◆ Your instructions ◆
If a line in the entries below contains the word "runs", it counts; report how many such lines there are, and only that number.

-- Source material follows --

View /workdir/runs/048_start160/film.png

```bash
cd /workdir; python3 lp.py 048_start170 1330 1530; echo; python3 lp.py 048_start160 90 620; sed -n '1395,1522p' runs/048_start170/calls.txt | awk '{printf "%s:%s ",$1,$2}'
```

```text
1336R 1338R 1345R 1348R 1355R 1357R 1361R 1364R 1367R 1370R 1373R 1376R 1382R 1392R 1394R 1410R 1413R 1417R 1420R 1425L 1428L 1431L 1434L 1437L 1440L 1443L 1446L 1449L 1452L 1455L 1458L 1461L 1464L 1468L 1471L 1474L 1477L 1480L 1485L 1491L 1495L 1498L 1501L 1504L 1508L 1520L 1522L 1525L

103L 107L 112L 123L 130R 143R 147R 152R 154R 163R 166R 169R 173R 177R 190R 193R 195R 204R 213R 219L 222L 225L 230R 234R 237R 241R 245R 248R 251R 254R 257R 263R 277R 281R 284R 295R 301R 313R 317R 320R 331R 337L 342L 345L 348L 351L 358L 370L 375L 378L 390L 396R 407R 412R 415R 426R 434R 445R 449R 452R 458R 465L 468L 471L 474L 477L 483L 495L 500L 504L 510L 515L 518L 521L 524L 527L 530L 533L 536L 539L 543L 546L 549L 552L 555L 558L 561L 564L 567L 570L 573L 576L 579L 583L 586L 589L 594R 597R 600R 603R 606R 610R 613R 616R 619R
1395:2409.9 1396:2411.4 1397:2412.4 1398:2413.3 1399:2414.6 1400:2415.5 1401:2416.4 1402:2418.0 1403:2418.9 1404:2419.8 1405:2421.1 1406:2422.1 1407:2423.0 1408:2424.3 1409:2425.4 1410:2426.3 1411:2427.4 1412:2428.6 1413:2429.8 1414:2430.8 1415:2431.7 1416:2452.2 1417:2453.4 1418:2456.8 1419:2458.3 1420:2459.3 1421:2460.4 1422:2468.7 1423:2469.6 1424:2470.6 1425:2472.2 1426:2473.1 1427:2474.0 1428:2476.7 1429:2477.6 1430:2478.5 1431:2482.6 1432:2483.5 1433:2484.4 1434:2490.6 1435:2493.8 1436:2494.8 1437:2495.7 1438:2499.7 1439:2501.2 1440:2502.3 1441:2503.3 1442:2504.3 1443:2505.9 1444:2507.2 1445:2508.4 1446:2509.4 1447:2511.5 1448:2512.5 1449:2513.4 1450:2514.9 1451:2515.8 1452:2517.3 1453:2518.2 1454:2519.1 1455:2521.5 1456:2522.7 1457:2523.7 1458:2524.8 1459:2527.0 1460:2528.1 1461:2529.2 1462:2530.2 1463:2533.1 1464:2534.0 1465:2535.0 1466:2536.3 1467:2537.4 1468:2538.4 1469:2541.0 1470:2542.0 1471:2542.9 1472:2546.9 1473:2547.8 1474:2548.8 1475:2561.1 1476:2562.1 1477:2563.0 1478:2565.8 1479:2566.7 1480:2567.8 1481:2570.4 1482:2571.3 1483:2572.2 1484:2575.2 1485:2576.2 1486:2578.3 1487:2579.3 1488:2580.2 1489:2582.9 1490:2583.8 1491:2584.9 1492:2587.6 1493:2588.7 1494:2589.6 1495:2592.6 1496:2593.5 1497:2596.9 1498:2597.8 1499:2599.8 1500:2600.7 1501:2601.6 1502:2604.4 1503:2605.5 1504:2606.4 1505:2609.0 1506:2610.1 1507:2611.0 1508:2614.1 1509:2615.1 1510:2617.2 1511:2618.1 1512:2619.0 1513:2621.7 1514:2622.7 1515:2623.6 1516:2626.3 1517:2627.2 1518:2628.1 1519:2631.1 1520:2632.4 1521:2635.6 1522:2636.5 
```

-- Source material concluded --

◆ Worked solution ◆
2